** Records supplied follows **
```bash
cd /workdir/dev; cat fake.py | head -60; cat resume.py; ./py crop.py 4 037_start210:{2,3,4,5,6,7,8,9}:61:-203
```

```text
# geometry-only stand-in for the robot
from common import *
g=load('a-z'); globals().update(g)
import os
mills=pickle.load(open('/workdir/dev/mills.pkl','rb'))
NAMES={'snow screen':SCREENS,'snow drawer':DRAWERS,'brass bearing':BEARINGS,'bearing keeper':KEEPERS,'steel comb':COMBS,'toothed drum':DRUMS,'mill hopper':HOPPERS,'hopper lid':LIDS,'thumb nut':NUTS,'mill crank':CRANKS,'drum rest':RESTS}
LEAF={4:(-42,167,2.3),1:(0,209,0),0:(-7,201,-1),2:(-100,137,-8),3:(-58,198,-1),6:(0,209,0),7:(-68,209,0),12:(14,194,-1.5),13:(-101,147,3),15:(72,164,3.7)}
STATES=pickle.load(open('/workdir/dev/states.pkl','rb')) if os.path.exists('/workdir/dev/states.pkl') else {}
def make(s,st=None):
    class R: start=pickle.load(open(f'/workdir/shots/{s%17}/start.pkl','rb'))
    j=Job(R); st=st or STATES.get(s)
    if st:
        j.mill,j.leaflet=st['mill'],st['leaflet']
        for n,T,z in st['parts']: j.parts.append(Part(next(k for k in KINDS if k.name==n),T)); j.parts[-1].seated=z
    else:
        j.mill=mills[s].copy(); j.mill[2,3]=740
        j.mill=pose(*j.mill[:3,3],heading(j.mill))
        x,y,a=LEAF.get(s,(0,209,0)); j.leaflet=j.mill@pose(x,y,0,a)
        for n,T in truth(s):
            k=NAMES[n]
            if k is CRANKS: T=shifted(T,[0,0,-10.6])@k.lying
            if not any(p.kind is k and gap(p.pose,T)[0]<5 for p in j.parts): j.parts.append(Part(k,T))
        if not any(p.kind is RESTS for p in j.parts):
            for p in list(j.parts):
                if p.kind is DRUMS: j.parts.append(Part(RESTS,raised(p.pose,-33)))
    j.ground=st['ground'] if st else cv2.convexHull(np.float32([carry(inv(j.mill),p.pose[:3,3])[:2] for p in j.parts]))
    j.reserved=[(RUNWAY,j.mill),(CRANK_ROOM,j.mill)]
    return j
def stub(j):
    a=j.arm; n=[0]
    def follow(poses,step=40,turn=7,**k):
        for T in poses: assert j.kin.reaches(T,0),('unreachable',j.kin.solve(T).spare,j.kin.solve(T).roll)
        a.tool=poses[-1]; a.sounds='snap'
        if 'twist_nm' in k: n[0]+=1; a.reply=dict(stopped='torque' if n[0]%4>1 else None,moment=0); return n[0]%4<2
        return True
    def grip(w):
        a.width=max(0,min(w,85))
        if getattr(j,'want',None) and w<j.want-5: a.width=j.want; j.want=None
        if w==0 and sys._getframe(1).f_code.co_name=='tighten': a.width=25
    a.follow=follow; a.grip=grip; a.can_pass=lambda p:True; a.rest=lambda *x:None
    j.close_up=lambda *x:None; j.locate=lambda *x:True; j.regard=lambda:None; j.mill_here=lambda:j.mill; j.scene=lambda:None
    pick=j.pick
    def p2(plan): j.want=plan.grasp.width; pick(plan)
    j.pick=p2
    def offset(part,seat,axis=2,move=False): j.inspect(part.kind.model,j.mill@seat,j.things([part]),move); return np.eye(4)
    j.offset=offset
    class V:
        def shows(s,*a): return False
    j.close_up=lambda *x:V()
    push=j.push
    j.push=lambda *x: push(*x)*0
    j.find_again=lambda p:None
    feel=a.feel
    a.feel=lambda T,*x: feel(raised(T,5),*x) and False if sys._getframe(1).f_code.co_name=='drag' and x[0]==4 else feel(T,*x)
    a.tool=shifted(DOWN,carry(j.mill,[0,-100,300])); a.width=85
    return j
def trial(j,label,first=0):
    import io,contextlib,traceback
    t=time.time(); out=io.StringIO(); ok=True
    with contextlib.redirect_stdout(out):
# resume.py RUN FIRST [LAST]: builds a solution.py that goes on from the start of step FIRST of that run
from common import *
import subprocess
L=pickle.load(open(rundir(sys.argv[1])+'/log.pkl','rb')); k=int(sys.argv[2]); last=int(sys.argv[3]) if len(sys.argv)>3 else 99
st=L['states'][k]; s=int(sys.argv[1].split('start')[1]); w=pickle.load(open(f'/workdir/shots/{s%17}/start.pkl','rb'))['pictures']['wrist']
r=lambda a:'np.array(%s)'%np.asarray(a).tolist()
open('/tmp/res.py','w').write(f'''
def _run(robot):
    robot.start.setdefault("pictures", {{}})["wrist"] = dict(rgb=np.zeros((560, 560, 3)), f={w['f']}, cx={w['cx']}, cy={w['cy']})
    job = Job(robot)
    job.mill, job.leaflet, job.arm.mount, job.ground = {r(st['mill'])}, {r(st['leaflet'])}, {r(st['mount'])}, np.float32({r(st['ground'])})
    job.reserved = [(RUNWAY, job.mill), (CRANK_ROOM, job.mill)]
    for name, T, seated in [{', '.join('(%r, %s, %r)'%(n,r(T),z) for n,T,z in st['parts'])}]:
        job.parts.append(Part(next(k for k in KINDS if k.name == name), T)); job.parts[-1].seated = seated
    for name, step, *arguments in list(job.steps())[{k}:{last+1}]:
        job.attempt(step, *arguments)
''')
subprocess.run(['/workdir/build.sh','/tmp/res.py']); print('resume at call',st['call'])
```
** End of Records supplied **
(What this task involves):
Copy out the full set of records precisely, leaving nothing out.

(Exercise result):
```bash
cd /workdir/dev; cat fake.py | head -60; cat resume.py; ./py crop.py 4 037_start210:{2,3,4,5,6,7,8,9}:61:-203
```

```text
# geometry-only stand-in for the robot
from common import *
g=load('a-z'); globals().update(g)
import os
mills=pickle.load(open('/workdir/dev/mills.pkl','rb'))
NAMES={'snow screen':SCREENS,'snow drawer':DRAWERS,'brass bearing':BEARINGS,'bearing keeper':KEEPERS,'steel comb':COMBS,'toothed drum':DRUMS,'mill hopper':HOPPERS,'hopper lid':LIDS,'thumb nut':NUTS,'mill crank':CRANKS,'drum rest':RESTS}
LEAF={4:(-42,167,2.3),1:(0,209,0),0:(-7,201,-1),2:(-100,137,-8),3:(-58,198,-1),6:(0,209,0),7:(-68,209,0),12:(14,194,-1.5),13:(-101,147,3),15:(72,164,3.7)}
STATES=pickle.load(open('/workdir/dev/states.pkl','rb')) if os.path.exists('/workdir/dev/states.pkl') else {}
def make(s,st=None):
    class R: start=pickle.load(open(f'/workdir/shots/{s%17}/start.pkl','rb'))
    j=Job(R); st=st or STATES.get(s)
    if st:
        j.mill,j.leaflet=st['mill'],st['leaflet']
        for n,T,z in st['parts']: j.parts.append(Part(next(k for k in KINDS if k.name==n),T)); j.parts[-1].seated=z
    else:
        j.mill=mills[s].copy(); j.mill[2,3]=740
        j.mill=pose(*j.mill[:3,3],heading(j.mill))
        x,y,a=LEAF.get(s,(0,209,0)); j.leaflet=j.mill@pose(x,y,0,a)
        for n,T in truth(s):
            k=NAMES[n]
            if k is CRANKS: T=shifted(T,[0,0,-10.6])@k.lying
            if not any(p.kind is k and gap(p.pose,T)[0]<5 for p in j.parts): j.parts.append(Part(k,T))
        if not any(p.kind is RESTS for p in j.parts):
            for p in list(j.parts):
                if p.kind is DRUMS: j.parts.append(Part(RESTS,raised(p.pose,-33)))
    j.ground=st['ground'] if st else cv2.convexHull(np.float32([carry(inv(j.mill),p.pose[:3,3])[:2] for p in j.parts]))
    j.reserved=[(RUNWAY,j.mill),(CRANK_ROOM,j.mill)]
    return j
def stub(j):
    a=j.arm; n=[0]
    def follow(poses,step=40,turn=7,**k):
        for T in poses: assert j.kin.reaches(T,0),('unreachable',j.kin.solve(T).spare,j.kin.solve(T).roll)
        a.tool=poses[-1]; a.sounds='snap'
        if 'twist_nm' in k: n[0]+=1; a.reply=dict(stopped='torque' if n[0]%4>1 else None,moment=0); return n[0]%4<2
        return True
    def grip(w):
        a.width=max(0,min(w,85))
        if getattr(j,'want',None) and w<j.want-5: a.width=j.want; j.want=None
        if w==0 and sys._getframe(1).f_code.co_name=='tighten': a.width=25
    a.follow=follow; a.grip=grip; a.can_pass=lambda p:True; a.rest=lambda *x:None
    j.close_up=lambda *x:None; j.locate=lambda *x:True; j.regard=lambda:None; j.mill_here=lambda:j.mill; j.scene=lambda:None
    pick=j.pick
    def p2(plan): j.want=plan.grasp.width; pick(plan)
    j.pick=p2
    def offset(part,seat,axis=2,move=False): j.inspect(part.kind.model,j.mill@seat,j.things([part]),move); return np.eye(4)
    j.offset=offset
    class V:
        def shows(s,*a): return False
    j.close_up=lambda *x:V()
    push=j.push
    j.push=lambda *x: push(*x)*0
    j.find_again=lambda p:None
    feel=a.feel
    a.feel=lambda T,*x: feel(raised(T,5),*x) and False if sys._getframe(1).f_code.co_name=='drag' and x[0]==4 else feel(T,*x)
    a.tool=shifted(DOWN,carry(j.mill,[0,-100,300])); a.width=85
    return j
def trial(j,label,first=0):
    import io,contextlib,traceback
    t=time.time(); out=io.StringIO(); ok=True
    with contextlib.redirect_stdout(out):
# resume.py RUN FIRST [LAST]: builds a solution.py that goes on from the start of step FIRST of that run
from common import *
import subprocess
L=pickle.load(open(rundir(sys.argv[1])+'/log.pkl','rb')); k=int(sys.argv[2]); last=int(sys.argv[3]) if len(sys.argv)>3 else 99
st=L['states'][k]; s=int(sys.argv[1].split('start')[1]); w=pickle.load(open(f'/workdir/shots/{s%17}/start.pkl','rb'))['pictures']['wrist']
r=lambda a:'np.array(%s)'%np.asarray(a).tolist()
open('/tmp/res.py','w').write(f'''
def _run(robot):
    robot.start.setdefault("pictures", {{}})["wrist"] = dict(rgb=np.zeros((560, 560, 3)), f={w['f']}, cx={w['cx']}, cy={w['cy']})
    job = Job(robot)
    job.mill, job.leaflet, job.arm.mount, job.ground = {r(st['mill'])}, {r(st['leaflet'])}, {r(st['mount'])}, np.float32({r(st['ground'])})
    job.reserved = [(RUNWAY, job.mill), (CRANK_ROOM, job.mill)]
    for name, T, seated in [{', '.join('(%r, %s, %r)'%(n,r(T),z) for n,T,z in st['parts'])}]:
        job.parts.append(Part(next(k for k in KINDS if k.name == name), T)); job.parts[-1].seated = seated
    for name, step, *arguments in list(job.steps())[{k}:{last+1}]:
        job.attempt(step, *arguments)
''')
subprocess.run(['/workdir/build.sh','/tmp/res.py']); print('resume at call',st['call'])
```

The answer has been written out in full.